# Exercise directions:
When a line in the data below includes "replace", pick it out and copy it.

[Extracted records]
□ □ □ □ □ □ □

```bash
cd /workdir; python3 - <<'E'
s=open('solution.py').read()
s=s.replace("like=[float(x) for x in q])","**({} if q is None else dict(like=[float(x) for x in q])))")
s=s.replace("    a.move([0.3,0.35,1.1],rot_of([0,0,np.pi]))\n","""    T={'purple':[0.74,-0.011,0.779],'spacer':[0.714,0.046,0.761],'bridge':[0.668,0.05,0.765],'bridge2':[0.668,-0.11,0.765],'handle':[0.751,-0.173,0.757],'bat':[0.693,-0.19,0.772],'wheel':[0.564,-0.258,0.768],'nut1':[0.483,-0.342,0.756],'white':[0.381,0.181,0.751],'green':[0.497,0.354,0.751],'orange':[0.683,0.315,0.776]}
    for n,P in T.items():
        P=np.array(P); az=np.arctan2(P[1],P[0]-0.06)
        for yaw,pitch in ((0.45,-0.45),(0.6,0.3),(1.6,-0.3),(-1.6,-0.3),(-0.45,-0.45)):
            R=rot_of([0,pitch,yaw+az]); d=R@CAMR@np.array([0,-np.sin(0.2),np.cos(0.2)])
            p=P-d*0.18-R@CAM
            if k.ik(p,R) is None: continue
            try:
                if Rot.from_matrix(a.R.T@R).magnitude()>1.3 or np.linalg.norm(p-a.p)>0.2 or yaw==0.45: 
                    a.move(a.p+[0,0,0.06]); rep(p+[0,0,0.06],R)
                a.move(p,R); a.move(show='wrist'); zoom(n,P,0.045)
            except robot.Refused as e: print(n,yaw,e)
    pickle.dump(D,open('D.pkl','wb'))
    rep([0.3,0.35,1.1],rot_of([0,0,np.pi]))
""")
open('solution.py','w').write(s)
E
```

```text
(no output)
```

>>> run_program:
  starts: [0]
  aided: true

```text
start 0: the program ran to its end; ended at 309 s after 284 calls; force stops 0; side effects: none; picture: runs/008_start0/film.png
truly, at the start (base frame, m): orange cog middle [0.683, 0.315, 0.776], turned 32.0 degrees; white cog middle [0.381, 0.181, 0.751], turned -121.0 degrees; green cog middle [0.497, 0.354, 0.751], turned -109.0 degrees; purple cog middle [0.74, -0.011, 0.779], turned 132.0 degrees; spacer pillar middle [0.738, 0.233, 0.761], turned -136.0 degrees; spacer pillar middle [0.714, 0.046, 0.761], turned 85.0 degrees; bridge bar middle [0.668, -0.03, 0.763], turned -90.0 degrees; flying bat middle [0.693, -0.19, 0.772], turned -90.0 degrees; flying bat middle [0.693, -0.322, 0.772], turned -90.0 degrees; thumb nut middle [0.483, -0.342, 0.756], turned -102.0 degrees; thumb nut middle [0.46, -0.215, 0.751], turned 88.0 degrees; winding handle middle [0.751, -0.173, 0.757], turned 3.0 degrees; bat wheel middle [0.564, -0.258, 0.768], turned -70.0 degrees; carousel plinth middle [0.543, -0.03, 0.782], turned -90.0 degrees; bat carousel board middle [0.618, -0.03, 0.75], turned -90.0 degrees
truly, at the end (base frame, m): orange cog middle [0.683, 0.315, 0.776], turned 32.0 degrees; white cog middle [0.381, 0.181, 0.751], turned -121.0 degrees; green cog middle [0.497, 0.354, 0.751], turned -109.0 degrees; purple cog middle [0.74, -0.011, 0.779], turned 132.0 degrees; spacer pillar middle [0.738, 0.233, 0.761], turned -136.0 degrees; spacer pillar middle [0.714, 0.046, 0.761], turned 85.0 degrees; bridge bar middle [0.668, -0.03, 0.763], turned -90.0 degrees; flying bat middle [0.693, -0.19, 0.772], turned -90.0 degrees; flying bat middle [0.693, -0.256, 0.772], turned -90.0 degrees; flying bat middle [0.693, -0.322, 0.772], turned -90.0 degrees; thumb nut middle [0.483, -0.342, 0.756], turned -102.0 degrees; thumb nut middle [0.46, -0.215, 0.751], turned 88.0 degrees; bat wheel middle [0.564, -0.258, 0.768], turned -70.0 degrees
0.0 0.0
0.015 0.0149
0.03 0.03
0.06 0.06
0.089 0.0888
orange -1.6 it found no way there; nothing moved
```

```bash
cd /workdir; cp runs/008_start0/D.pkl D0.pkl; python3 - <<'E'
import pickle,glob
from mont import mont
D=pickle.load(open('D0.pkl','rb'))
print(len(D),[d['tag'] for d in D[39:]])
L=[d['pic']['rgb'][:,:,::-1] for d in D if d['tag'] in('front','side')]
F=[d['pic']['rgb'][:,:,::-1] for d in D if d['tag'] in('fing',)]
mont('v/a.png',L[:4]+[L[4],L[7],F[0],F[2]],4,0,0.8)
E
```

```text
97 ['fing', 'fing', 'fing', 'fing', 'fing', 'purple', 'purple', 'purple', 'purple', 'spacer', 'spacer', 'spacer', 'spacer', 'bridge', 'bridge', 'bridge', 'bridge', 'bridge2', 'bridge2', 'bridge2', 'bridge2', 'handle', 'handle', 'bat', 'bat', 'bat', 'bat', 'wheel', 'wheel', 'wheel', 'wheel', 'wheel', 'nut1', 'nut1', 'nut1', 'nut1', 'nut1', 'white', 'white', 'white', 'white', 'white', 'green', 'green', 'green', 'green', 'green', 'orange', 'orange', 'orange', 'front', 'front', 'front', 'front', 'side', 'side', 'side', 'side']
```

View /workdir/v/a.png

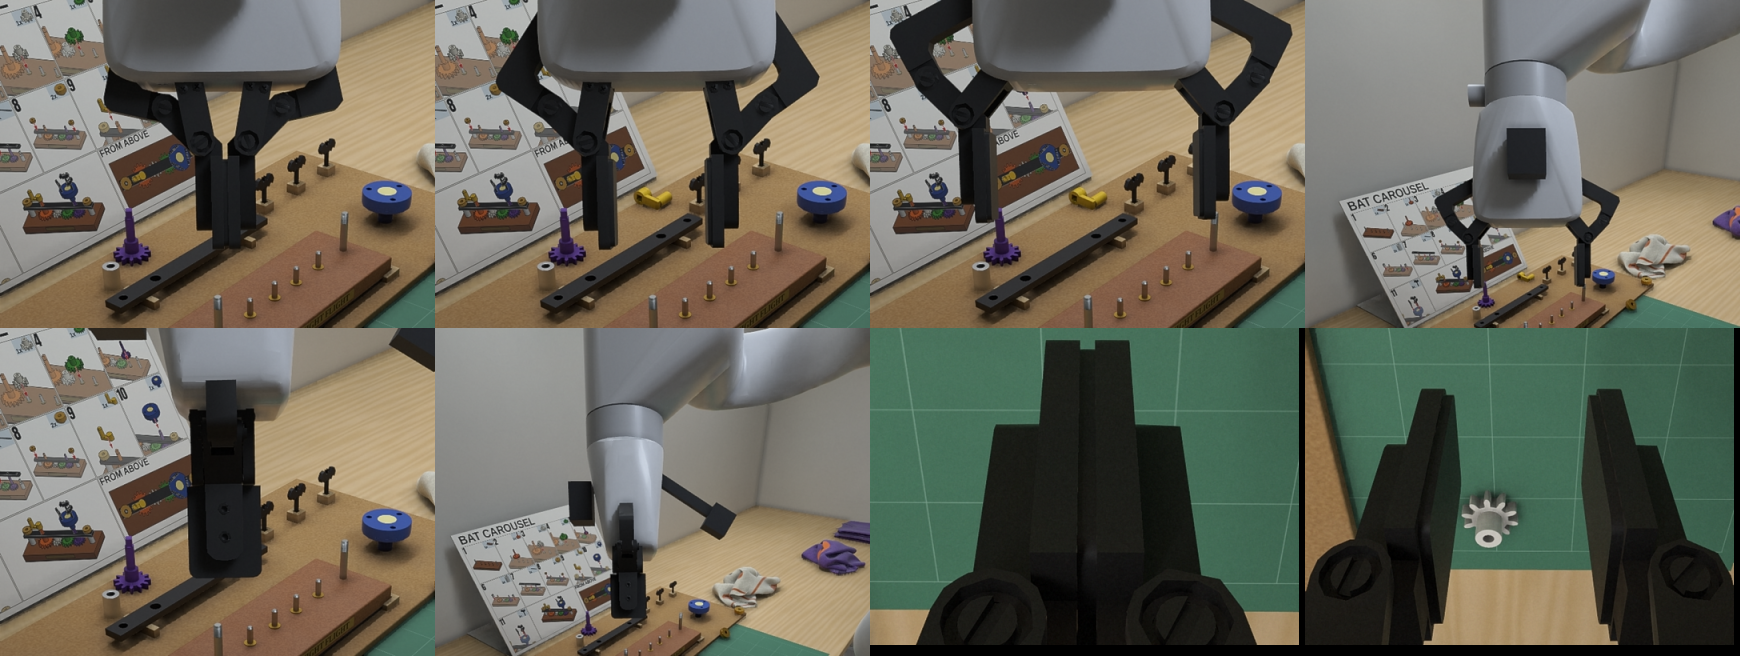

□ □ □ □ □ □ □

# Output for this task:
s=s.replace("like=[float(x) for x in q])","**({} if q is None else dict(like=[float(x) for x in q])))")
s=s.replace("    a.move([0.3,0.35,1.1],rot_of([0,0,np.pi]))\n","""    T={'purple':[0.74,-0.011,0.779],'spacer':[0.714,0.046,0.761],'bridge':[0.668,0.05,0.765],'bridge2':[0.668,-0.11,0.765],'handle':[0.751,-0.173,0.757],'bat':[0.693,-0.19,0.772],'wheel':[0.564,-0.258,0.768],'nut1':[0.483,-0.342,0.756],'white':[0.381,0.181,0.751],'green':[0.497,0.354,0.751],'orange':[0.683,0.315,0.776]}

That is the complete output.